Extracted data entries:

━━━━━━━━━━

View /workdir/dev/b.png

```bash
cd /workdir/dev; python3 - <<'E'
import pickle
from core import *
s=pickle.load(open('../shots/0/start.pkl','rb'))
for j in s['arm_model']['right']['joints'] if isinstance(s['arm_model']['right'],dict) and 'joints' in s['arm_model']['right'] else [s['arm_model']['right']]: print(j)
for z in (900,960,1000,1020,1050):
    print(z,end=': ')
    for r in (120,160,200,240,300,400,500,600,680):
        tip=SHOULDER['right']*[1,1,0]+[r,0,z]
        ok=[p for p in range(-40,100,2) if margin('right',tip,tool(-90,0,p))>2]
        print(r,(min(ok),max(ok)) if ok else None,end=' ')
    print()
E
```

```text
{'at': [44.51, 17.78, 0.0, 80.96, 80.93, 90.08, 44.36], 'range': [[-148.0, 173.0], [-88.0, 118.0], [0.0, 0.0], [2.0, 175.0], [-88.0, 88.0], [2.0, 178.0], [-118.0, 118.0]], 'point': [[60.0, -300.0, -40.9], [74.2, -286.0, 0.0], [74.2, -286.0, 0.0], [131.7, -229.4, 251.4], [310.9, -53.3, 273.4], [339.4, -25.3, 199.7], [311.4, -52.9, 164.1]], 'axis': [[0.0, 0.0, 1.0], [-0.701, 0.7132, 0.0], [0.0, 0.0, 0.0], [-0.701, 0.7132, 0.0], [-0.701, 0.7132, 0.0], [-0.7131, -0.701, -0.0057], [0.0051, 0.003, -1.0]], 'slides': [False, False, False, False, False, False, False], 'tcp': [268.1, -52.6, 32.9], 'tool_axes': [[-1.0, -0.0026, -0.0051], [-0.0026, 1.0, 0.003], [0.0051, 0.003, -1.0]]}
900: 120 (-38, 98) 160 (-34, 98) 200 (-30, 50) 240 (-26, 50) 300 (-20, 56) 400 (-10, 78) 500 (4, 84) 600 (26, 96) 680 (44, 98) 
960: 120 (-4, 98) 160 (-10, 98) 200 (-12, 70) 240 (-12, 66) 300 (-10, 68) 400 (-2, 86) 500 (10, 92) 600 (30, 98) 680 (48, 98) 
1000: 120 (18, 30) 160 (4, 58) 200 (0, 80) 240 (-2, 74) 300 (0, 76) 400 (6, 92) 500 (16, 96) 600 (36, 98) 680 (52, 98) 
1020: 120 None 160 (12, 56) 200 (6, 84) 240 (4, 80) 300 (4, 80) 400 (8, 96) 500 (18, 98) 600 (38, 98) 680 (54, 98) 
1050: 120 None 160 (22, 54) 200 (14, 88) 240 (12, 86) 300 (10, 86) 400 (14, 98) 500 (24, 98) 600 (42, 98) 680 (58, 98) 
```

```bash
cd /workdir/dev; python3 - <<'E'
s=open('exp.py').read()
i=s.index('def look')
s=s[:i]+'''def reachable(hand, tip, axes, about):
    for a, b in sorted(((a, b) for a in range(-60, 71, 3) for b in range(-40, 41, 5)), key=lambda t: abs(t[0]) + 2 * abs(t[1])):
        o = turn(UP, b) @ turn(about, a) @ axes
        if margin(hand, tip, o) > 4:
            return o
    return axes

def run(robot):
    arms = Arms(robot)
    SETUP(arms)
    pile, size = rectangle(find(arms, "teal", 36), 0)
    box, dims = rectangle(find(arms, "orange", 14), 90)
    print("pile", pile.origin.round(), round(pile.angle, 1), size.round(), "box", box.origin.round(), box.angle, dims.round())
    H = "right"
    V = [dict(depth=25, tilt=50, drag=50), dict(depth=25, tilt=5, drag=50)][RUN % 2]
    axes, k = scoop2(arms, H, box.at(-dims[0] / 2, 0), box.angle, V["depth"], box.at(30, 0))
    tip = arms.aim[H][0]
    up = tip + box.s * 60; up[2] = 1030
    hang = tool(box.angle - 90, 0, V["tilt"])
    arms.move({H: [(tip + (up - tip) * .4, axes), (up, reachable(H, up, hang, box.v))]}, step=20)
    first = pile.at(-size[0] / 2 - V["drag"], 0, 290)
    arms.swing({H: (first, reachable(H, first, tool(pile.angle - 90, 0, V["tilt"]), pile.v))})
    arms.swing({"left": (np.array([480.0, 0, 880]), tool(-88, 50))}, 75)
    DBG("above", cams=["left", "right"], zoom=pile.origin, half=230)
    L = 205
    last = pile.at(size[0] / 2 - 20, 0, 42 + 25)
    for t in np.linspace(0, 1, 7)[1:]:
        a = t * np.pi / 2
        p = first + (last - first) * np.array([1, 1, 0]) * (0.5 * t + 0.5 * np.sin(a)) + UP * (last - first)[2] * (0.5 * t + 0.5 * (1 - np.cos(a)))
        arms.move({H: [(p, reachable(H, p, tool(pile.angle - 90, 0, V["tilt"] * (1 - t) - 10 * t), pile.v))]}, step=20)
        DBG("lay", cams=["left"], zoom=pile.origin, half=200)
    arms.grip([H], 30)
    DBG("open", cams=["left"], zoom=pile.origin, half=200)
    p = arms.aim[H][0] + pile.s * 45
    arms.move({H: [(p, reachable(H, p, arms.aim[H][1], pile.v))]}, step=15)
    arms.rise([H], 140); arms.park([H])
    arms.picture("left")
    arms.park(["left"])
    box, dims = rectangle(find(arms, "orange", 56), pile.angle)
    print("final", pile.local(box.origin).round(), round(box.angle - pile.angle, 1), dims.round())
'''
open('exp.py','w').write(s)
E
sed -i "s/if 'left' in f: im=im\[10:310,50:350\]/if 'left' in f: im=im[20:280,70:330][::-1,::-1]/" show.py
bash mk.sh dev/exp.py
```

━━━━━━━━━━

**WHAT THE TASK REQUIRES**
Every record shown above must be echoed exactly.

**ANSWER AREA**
View /workdir/dev/b.png

```bash
cd /workdir/dev; python3 - <<'E'
import pickle
from core import *
s=pickle.load(open('../shots/0/start.pkl','rb'))
for j in s['arm_model']['right']['joints'] if isinstance(s['arm_model']['right'],dict) and 'joints' in s['arm_model']['right'] else [s['arm_model']['right']]: print(j)
for z in (900,960,1000,1020,1050):
    print(z,end=': ')
    for r in (120,160,200,240,300,400,500,600,680):
        tip=SHOULDER['right']*[1,1,0]+[r,0,z]
        ok=[p for p in range(-40,100,2) if margin('right',tip,tool(-90,0,p))>2]
        print(r,(min(ok),max(ok)) if ok else None,end=' ')
    print()
E
```

```text
{'at': [44.51, 17.78, 0.0, 80.96, 80.93, 90.08, 44.36], 'range': [[-148.0, 173.0], [-88.0, 118.0], [0.0, 0.0], [2.0, 175.0], [-88.0, 88.0], [2.0, 178.0], [-118.0, 118.0]], 'point': [[60.0, -300.0, -40.9], [74.2, -286.0, 0.0], [74.2, -286.0, 0.0], [131.7, -229.4, 251.4], [310.9, -53.3, 273.4], [339.4, -25.3, 199.7], [311.4, -52.9, 164.1]], 'axis': [[0.0, 0.0, 1.0], [-0.701, 0.7132, 0.0], [0.0, 0.0, 0.0], [-0.701, 0.7132, 0.0], [-0.701, 0.7132, 0.0], [-0.7131, -0.701, -0.0057], [0.0051, 0.003, -1.0]], 'slides': [False, False, False, False, False, False, False], 'tcp': [268.1, -52.6, 32.9], 'tool_axes': [[-1.0, -0.0026, -0.0051], [-0.0026, 1.0, 0.003], [0.0051, 0.003, -1.0]]}
900: 120 (-38, 98) 160 (-34, 98) 200 (-30, 50) 240 (-26, 50) 300 (-20, 56) 400 (-10, 78) 500 (4, 84) 600 (26, 96) 680 (44, 98) 
960: 120 (-4, 98) 160 (-10, 98) 200 (-12, 70) 240 (-12, 66) 300 (-10, 68) 400 (-2, 86) 500 (10, 92) 600 (30, 98) 680 (48, 98) 
1000: 120 (18, 30) 160 (4, 58) 200 (0, 80) 240 (-2, 74) 300 (0, 76) 400 (6, 92) 500 (16, 96) 600 (36, 98) 680 (52, 98) 
1020: 120 None 160 (12, 56) 200 (6, 84) 240 (4, 80) 300 (4, 80) 400 (8, 96) 500 (18, 98) 600 (38, 98) 680 (54, 98) 
1050: 120 None 160 (22, 54) 200 (14, 88) 240 (12, 86) 300 (10, 86) 400 (14, 98) 500 (24, 98) 600 (42, 98) 680 (58, 98) 
```

```bash
cd /workdir/dev; python3 - <<'E'
s=open('exp.py').read()
i=s.index('def look')
s=s[:i]+'''def reachable(hand, tip, axes, about):
    for a, b in sorted(((a, b) for a in range(-60, 71, 3) for b in range(-40, 41, 5)), key=lambda t: abs(t[0]) + 2 * abs(t[1])):
        o = turn(UP, b) @ turn(about, a) @ axes
        if margin(hand, tip, o) > 4:
            return o
    return axes

def run(robot):
    arms = Arms(robot)
    SETUP(arms)
    pile, size = rectangle(find(arms, "teal", 36), 0)
    box, dims = rectangle(find(arms, "orange", 14), 90)
    print("pile", pile.origin.round(), round(pile.angle, 1), size.round(), "box", box.origin.round(), box.angle, dims.round())
    H = "right"
    V = [dict(depth=25, tilt=50, drag=50), dict(depth=25, tilt=5, drag=50)][RUN % 2]
    axes, k = scoop2(arms, H, box.at(-dims[0] / 2, 0), box.angle, V["depth"], box.at(30, 0))
    tip = arms.aim[H][0]
    up = tip + box.s * 60; up[2] = 1030
    hang = tool(box.angle - 90, 0, V["tilt"])
    arms.move({H: [(tip + (up - tip) * .4, axes), (up, reachable(H, up, hang, box.v))]}, step=20)
    first = pile.at(-size[0] / 2 - V["drag"], 0, 290)
    arms.swing({H: (first, reachable(H, first, tool(pile.angle - 90, 0, V["tilt"]), pile.v))})
    arms.swing({"left": (np.array([480.0, 0, 880]), tool(-88, 50))}, 75)
    DBG("above", cams=["left", "right"], zoom=pile.origin, half=230)
    L = 205
    last = pile.at(size[0] / 2 - 20, 0, 42 + 25)
    for t in np.linspace(0, 1, 7)[1:]:
        a = t * np.pi / 2
        p = first + (last - first) * np.array([1, 1, 0]) * (0.5 * t + 0.5 * np.sin(a)) + UP * (last - first)[2] * (0.5 * t + 0.5 * (1 - np.cos(a)))
        arms.move({H: [(p, reachable(H, p, tool(pile.angle - 90, 0, V["tilt"] * (1 - t) - 10 * t), pile.v))]}, step=20)
        DBG("lay", cams=["left"], zoom=pile.origin, half=200)
    arms.grip([H], 30)
    DBG("open", cams=["left"], zoom=pile.origin, half=200)
    p = arms.aim[H][0] + pile.s * 45
    arms.move({H: [(p, reachable(H, p, arms.aim[H][1], pile.v))]}, step=15)
    arms.rise([H], 140); arms.park([H])
    arms.picture("left")
    arms.park(["left"])
    box, dims = rectangle(find(arms, "orange", 56), pile.angle)
    print("final", pile.local(box.origin).round(), round(box.angle - pile.angle, 1), dims.round())
'''
open('exp.py','w').write(s)
E
sed -i "s/if 'left' in f: im=im\[10:310,50:350\]/if 'left' in f: im=im[20:280,70:330][::-1,::-1]/" show.py
bash mk.sh dev/exp.py
```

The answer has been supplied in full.